昇進・昇格を目指す上り坂の働き方はわかっていても、上手な下り方は誰も教えない。筆者の考える上手な下山とは、以下のような一連の流れのことだ。

*時期がきたら、現実の職位や肩書きを返上し未練を残さず、新たな役割を前向きに受け入れる

*新たな仕事に就いたら、経験や能力の強みを活かせる限りは活かし、不足は素直に学びなおす

*下山中、自己を活かせる場があることを感謝し、出向や応援仕事など“途中の寄り道”も楽しみながら麓に下りていく

*下山ではあるが、山を極めた自分の歩みに充実感を感じながら、65歳までのセカンドキャリアの10年前後を「職業人生の統合期・完成期」と捉え、生涯自分を活かすプロフェッショナルな専門領域とパーソナルスキルを作る

*在社中は貢献意欲と役立ち感を失わず、退社=下山後はまた新たに登る丘を探し70歳位まで元気に頑張る――こころの内は、下山ではなく「坂の上の坂」を歩み続ける気持ちだろう

“下山過程”でも給与以上の働きは当たり前
上手な下山プランを実践できた営業部長

 シニアの蓄積した経験と能力、人脈は下山の過程でも、なお十分活用することができるし、下山過程であっても給与以上の働きをしてもらわなくては、あまりにもったいない。企業としては、下山のステージごとの活用方針や役割付与と同時に、シニア個人に対して、様々な下山のステージでも自己の役割に意義を見出し、最後まで貢献させたいものだ。

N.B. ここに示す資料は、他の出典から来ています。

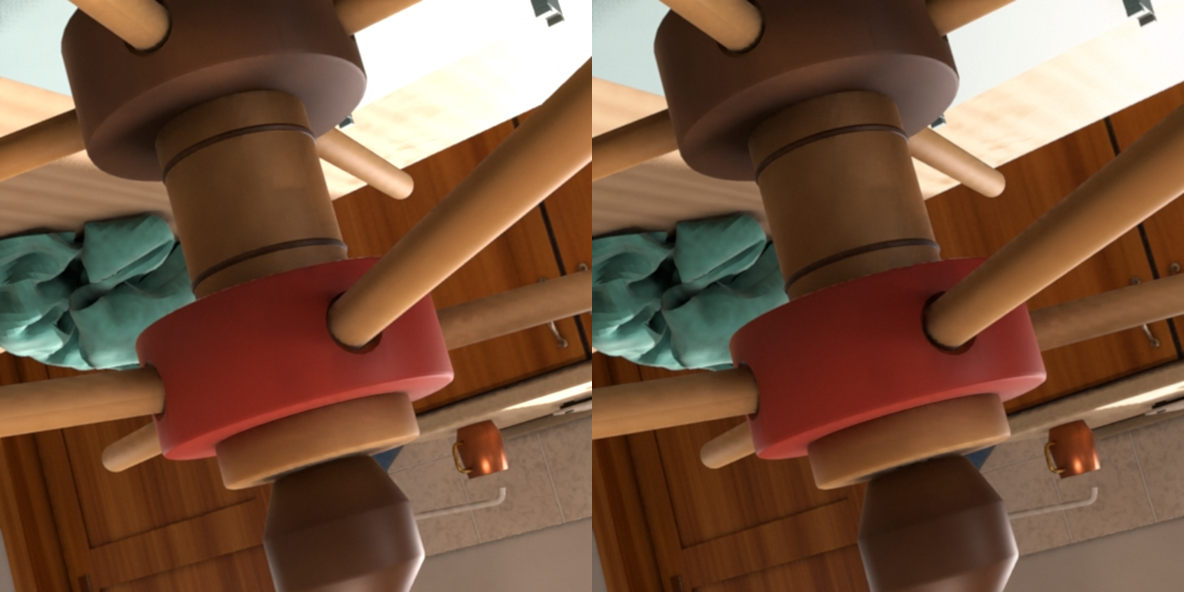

 企業貢献を忘れない上手な下山のさせ方の一例として、ある大手IT系販売会社の営業部長のケースを紹介しておこう。

(1)下山の予告:役定・定年の2年前55歳の研修時に、制度適用とその後の役割・仕事・働き方の変化とその対応の仕方などキャリアデザインに関することと、退職金・年金の案内をし、75歳位までのライフプランを作成させた。研修後、上司と、肩書返上後の役割と働き方への期待など今後の上手な下山プランが話し合われた。

(2)下山のステージと仕事想定:一貫して過去の営業経験が生かせる仕事に就けた。

 1)役定後57歳から定年までの3年=経験・スキル・人脈を活かして営業。スキルは多少の補強をしながら、現場人材として即戦力活用できる仕事に就かせることを想定した。

 *部長職から部付き担当部長として、3年間、特定大口取引先を担当。年収は部長職時の75%・700万程度に。人脈を活かした営業で期待レベル以上の成果をあげた。

 2)定年から再雇用前半63歳くらいまでの3年間=おなじ仕事で期待の程度をやや下げた目標で引き続き働いてもらった。

 *担当部長からお客様担当に。仕事の成果目標は3割程度低めで設定。年収は退職時の60%・400万相当に。目標にこだわり予算は達成、若手の同行も喜んで実践。

 3)再雇用後半63歳から65歳までの2年間=体力的に少ししんどさを訴えてきたので、仕事はフォロー営業専門担当として、週3日勤務で働いてもらうようにした。

 *仕事は既存顧客中心のフォロー。仕事の量は4割程度低めで設定。年収も前時期フルタイムの60%・250万円程度に。きめ細かな訪問で顧客との関係維持ができた。